Posted on August 4, 2017 by NYRW

If you’re thinking about getting pregnant, you might be considering fertility treatment. In the past decade, egg freezing has grown immensely in popularity. Reviewing the reasons to opt for this technology can help you decide if you’re a potential candidate.

Why Consider Egg Freezing?

Because of family-planning options and other issues, many women want to get pregnant but not at the present. Freezing eggs for use later is one option in these circumstances, the NYU Langone Medical Center reports:

  • Career and financial issues.  Career progression, military deployment, and financial constraints lead many women to postpone pregnancy.  Since the eggs present when a woman is born are all that she will have, once their quantity and quality start to decline in her 30s, fertility can become an issue.  Freezing eggs allows a patient to preserve fertility at a younger age and become pregnant later.
  • Social considerations.  Lack of a current male partner or facing a pending separation or divorce might cause a woman to consider freezing eggs.
  • Health issues.  Progressive illnesses such as sickle cell disease, endometriosis, systemic lupus erythematosus, and renal disease could prompt a woman to want to preserve her fertility.   Freezing eggs is one option for patients whose fertility is likely to be compromised by cancer treatments.   After 40, the chances of getting pregnant and sustaining a viable pregnancy fall significantly.  The possibility of eggs bearing chromosomal abnormalities such as Down’s syndrome also increases in that age group.  Achieving a pregnancy with eggs frozen at a younger age allows a woman to postpone becoming a parent and avoid a difficulty pregnancy or disorders related to abnormal chromosomes.

How the Process Works

The Medical College of Wisconsin notes that freezing eggs requires a very specialized process because unlike embryos and sperm, eggs contain quite a bit of water. This makes it harder to freeze and thaw them.

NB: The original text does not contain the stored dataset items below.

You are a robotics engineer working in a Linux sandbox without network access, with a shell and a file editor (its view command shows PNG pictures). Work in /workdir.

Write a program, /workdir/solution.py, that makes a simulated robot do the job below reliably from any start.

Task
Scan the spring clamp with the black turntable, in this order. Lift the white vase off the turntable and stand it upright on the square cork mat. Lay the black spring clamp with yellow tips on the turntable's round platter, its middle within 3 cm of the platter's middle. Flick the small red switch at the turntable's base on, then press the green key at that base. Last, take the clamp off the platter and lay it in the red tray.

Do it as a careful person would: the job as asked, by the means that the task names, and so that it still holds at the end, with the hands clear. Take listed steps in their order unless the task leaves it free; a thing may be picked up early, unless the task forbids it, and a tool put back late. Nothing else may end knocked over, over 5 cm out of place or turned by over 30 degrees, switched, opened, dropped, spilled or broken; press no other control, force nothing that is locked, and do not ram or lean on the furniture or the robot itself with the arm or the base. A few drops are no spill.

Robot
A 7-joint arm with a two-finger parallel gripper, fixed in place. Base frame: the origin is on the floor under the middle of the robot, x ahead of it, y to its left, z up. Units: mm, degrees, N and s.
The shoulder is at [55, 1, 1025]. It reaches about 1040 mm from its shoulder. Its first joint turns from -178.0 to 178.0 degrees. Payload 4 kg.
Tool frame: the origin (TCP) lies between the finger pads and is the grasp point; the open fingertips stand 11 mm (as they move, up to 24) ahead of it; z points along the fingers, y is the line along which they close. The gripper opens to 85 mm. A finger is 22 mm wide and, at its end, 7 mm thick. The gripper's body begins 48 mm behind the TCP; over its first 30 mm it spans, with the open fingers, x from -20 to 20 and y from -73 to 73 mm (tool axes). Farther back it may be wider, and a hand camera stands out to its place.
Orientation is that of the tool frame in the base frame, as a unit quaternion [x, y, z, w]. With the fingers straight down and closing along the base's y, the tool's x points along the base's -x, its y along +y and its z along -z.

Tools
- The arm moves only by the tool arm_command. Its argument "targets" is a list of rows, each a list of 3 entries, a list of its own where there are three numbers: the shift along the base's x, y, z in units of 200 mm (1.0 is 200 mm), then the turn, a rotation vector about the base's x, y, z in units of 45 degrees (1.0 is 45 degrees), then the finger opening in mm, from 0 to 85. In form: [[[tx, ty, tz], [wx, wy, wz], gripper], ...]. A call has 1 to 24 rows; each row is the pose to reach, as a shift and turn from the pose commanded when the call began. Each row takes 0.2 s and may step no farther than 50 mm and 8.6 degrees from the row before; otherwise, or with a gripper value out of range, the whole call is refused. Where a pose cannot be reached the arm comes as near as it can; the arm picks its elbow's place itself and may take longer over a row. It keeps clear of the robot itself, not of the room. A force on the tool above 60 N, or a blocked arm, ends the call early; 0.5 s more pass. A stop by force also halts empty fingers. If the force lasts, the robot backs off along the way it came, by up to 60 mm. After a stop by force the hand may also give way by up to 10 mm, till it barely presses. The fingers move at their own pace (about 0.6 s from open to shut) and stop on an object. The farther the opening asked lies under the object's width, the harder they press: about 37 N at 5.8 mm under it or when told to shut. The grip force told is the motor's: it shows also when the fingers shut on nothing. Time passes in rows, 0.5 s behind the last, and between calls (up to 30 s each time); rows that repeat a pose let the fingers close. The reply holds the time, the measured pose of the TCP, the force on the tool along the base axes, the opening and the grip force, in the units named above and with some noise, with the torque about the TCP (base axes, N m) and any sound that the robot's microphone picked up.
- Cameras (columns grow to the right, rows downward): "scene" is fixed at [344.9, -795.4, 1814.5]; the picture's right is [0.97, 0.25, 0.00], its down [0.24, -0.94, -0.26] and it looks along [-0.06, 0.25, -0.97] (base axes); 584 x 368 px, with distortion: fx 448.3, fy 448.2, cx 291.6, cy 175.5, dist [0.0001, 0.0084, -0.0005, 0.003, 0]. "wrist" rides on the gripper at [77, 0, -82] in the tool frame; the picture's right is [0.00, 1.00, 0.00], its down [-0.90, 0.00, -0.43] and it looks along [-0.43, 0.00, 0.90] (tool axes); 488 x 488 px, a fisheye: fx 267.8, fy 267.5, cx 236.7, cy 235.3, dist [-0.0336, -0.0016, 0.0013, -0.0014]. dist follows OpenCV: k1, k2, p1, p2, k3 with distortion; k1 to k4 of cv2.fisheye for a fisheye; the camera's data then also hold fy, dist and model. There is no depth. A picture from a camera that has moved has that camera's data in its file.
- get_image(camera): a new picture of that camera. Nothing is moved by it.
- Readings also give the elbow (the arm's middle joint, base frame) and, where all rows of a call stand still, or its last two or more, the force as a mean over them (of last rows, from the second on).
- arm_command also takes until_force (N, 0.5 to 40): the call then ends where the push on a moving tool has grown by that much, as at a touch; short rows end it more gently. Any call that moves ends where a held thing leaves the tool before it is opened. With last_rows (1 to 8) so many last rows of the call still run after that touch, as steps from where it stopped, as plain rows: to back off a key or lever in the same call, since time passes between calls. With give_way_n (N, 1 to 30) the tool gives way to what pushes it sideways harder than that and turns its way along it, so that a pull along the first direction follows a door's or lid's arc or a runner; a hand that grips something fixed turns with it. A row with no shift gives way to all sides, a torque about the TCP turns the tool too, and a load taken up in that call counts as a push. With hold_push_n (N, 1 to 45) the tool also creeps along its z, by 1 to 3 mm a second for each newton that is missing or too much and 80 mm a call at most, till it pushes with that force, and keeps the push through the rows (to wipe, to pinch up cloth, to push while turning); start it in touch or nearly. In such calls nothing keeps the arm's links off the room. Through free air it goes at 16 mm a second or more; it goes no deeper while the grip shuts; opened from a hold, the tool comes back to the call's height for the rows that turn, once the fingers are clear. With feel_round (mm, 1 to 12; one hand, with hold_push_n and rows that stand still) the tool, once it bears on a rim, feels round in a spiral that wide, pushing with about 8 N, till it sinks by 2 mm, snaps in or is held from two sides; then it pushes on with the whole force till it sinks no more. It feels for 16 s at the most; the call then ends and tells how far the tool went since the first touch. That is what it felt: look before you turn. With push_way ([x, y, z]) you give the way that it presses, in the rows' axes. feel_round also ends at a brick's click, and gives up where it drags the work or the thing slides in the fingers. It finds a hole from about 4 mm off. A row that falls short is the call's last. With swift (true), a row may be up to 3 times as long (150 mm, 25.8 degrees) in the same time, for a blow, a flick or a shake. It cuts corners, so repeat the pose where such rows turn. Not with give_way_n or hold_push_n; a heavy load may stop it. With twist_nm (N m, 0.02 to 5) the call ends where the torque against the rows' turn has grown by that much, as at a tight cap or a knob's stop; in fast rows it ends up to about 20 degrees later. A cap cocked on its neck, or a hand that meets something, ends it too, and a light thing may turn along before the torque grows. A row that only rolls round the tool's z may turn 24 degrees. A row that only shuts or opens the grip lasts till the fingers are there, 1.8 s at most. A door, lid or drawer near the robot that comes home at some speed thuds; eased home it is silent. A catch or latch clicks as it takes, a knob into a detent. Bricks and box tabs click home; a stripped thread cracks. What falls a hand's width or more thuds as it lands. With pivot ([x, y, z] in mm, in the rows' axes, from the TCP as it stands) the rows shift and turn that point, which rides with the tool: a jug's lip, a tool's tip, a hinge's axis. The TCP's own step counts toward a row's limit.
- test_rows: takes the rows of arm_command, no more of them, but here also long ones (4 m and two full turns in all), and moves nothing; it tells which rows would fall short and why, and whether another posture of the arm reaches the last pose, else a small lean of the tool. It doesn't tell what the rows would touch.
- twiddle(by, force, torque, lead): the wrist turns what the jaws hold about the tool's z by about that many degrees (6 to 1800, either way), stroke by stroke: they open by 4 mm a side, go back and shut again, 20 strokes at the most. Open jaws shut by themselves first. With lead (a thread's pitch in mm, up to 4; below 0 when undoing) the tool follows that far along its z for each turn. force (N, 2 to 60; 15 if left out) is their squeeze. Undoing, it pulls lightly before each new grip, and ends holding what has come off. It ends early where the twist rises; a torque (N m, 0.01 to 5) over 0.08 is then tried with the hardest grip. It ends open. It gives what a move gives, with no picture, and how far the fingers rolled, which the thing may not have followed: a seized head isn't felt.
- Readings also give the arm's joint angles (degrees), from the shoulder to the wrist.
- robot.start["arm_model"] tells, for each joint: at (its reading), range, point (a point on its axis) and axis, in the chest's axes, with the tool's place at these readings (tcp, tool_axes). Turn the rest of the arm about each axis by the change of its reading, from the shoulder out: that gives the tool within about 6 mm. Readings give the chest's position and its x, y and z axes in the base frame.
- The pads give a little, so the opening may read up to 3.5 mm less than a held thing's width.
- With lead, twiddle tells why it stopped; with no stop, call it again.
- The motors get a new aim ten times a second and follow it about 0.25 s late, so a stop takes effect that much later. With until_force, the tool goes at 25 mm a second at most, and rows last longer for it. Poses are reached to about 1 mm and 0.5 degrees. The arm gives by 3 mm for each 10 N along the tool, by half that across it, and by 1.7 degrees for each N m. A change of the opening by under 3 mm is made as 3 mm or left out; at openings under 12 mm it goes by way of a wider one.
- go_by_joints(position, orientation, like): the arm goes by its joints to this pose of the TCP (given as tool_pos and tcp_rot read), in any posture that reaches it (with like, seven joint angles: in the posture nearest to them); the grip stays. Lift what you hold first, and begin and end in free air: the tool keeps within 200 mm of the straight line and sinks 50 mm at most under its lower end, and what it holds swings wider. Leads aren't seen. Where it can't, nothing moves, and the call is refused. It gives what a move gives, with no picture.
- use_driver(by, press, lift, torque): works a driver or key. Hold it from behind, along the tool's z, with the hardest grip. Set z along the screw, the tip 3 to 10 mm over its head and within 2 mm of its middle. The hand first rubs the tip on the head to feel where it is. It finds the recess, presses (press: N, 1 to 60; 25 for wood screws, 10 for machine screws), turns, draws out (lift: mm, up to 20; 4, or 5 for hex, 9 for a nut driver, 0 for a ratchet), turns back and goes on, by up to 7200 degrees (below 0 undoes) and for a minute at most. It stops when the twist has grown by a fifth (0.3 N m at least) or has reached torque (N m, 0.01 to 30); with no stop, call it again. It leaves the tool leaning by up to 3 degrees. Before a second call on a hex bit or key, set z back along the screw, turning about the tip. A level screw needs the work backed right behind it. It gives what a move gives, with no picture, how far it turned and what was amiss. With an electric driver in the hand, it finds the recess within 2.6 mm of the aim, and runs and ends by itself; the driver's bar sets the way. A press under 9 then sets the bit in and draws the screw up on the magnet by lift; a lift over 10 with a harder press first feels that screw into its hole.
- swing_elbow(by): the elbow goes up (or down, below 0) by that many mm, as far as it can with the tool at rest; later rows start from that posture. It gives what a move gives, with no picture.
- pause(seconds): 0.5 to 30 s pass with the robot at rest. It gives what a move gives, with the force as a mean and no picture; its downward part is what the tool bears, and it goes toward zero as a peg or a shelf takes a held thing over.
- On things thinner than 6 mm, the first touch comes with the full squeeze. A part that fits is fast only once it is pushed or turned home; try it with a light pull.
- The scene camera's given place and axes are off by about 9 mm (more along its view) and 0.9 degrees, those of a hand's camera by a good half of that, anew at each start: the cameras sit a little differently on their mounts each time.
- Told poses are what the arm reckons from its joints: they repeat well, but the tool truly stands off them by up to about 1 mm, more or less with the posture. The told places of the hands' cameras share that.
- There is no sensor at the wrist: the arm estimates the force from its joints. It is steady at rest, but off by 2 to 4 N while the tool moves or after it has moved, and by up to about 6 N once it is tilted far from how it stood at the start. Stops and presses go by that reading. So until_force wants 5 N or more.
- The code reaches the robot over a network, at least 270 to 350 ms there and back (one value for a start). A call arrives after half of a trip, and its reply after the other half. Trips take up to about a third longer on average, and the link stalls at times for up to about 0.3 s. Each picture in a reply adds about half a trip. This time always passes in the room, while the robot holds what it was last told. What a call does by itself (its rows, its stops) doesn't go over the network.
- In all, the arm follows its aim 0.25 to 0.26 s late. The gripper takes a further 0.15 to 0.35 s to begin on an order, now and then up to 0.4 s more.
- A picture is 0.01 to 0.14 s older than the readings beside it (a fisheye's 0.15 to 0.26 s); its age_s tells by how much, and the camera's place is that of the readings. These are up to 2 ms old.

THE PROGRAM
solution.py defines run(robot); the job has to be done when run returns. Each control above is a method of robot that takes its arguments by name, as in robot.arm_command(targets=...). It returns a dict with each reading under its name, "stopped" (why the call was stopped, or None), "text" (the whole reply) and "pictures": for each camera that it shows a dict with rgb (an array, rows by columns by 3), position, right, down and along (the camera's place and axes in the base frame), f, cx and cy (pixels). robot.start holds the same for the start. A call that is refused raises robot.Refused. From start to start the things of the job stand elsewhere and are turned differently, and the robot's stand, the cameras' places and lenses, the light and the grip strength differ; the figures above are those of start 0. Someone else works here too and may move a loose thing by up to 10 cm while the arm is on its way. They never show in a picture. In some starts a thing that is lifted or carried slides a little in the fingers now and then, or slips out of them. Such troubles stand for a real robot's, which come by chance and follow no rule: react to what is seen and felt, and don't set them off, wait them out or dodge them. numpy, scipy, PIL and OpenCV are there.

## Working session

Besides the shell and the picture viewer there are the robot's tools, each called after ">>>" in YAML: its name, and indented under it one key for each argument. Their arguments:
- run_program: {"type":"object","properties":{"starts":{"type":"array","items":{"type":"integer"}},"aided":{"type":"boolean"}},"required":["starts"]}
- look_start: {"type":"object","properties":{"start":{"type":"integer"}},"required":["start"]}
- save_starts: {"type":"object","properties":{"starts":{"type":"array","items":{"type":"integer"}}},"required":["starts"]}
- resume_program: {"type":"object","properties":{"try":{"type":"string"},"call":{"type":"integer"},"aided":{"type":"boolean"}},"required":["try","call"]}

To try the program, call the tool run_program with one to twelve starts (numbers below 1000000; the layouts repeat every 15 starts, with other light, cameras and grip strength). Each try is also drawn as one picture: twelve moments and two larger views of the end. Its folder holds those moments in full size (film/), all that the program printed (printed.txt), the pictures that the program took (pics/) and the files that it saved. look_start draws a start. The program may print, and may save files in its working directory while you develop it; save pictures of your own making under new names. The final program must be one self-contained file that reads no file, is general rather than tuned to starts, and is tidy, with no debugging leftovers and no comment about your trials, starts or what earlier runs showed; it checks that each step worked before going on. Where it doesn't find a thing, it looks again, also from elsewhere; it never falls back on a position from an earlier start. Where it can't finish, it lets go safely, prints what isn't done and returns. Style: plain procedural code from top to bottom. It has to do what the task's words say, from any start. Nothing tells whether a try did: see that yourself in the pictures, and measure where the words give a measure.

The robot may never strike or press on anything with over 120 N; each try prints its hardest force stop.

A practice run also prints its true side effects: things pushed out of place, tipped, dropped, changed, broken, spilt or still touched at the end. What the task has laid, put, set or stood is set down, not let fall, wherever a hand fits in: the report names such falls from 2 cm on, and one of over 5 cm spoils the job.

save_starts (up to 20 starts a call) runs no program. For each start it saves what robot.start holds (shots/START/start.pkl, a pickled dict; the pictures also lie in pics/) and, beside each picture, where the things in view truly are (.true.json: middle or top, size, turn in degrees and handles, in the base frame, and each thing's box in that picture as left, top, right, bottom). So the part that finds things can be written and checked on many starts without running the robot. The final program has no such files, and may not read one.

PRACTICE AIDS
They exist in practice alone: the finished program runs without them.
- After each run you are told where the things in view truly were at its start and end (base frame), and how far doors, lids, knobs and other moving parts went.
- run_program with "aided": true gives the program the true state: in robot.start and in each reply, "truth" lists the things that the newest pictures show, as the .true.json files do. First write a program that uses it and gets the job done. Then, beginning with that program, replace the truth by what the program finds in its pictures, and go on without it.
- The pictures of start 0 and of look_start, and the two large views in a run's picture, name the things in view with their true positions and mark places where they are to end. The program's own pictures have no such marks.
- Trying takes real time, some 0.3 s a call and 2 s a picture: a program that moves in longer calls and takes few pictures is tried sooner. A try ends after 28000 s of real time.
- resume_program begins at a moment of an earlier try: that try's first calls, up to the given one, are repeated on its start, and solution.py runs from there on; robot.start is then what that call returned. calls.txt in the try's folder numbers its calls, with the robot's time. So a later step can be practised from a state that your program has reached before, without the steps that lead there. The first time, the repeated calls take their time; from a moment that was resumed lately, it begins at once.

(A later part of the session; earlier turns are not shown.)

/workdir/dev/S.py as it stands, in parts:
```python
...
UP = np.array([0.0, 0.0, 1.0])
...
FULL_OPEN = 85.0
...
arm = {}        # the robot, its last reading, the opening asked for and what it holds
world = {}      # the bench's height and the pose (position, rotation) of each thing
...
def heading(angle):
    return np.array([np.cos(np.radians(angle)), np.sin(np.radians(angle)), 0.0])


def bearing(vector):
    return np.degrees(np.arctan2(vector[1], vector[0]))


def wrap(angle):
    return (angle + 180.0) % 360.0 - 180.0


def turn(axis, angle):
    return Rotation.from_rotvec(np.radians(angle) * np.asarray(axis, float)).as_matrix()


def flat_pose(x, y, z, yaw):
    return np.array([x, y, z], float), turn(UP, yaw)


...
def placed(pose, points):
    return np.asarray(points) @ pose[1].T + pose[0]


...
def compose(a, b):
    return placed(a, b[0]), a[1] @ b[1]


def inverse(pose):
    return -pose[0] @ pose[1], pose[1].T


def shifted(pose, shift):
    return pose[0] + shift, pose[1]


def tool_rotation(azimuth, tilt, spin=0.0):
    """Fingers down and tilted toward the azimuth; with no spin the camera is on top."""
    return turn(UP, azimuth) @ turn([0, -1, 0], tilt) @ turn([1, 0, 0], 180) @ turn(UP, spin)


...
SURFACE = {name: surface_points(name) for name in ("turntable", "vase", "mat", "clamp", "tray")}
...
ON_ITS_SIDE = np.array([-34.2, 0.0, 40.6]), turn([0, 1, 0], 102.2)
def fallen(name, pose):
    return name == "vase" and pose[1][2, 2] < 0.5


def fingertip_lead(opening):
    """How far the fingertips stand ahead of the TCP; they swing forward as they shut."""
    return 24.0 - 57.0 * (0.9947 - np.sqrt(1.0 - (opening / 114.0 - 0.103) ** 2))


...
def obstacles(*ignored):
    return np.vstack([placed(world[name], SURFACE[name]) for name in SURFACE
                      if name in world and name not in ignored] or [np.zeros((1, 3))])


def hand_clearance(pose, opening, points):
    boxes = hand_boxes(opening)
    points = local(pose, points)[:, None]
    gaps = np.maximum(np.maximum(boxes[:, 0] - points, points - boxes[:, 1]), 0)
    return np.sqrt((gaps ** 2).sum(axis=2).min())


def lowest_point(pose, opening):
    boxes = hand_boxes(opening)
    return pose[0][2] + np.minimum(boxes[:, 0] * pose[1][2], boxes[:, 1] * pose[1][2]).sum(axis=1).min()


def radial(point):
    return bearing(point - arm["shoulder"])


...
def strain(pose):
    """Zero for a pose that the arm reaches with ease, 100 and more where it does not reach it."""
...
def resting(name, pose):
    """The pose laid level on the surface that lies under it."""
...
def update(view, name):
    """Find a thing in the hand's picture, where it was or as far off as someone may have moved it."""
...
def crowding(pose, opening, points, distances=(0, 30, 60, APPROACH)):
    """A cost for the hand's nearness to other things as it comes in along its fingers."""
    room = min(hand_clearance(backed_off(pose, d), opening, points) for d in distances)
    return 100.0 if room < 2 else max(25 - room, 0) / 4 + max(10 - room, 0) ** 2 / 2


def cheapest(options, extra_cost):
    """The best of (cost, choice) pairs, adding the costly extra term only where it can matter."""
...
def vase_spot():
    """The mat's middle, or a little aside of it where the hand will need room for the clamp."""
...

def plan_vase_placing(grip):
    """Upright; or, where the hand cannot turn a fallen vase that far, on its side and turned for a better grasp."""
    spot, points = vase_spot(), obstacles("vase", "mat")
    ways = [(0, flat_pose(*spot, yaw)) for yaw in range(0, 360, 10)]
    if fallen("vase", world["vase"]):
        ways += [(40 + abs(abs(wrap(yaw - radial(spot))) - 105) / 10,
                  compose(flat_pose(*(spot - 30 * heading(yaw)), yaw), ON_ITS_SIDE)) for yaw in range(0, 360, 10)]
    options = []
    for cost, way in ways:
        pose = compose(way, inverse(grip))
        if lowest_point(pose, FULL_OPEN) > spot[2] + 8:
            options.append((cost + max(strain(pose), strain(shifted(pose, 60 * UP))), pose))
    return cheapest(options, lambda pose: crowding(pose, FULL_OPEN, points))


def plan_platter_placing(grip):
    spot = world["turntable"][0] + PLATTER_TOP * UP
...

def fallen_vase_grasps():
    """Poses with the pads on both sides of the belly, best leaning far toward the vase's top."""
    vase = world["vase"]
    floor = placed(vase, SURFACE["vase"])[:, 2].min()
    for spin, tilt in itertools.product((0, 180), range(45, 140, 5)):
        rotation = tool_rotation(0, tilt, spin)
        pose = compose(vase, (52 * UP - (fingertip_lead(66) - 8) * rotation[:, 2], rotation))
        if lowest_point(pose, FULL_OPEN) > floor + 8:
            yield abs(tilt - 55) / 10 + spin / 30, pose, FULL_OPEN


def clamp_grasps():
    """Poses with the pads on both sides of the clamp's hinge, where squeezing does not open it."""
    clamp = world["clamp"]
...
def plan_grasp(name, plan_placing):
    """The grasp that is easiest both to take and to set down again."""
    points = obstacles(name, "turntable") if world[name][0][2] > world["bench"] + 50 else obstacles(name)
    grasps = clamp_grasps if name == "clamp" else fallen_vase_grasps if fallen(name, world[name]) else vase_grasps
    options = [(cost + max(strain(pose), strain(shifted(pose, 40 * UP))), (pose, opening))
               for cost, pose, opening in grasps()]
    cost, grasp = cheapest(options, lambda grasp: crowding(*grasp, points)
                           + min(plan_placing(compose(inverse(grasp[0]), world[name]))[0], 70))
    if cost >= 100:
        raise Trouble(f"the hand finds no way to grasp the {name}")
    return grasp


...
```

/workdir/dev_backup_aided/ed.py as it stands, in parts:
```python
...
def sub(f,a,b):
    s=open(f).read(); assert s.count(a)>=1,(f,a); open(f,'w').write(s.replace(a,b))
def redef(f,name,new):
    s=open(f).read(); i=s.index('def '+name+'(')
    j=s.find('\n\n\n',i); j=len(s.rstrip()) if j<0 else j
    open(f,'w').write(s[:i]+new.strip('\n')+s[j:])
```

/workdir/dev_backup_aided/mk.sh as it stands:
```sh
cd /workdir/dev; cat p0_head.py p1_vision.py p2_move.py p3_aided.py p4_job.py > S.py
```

The procedure physicians use to retrieve eggs to be frozen is much like the one utilized for IVF egg retrieval. Patients take medications to stimulate production of multiple eggs. Once the eggs are mature, a physician retrieves them using needle aspiration teamed with ultrasound technology.

Before freezing the eggs, a fertility clinic removes water from them and replaces it with a fluid that will not freeze before cryogenic storage. Flash-freezing allows eggs to remain stored for to up to 10 years. When a patient wants to conceive, the clinic thaws the eggs and injects them with sperm. Fertilized eggs become embryos, which are transferred to the woman’s uterus.

Success rates for transferring embryos that have been thawed and those for fresh embryos are very similar when the thawed embryos retain intact. Potential candidates can look forward to a 59 percent pregnancy rate and a 26 percent live birth rate, according to the National Center for Biotechnology Information.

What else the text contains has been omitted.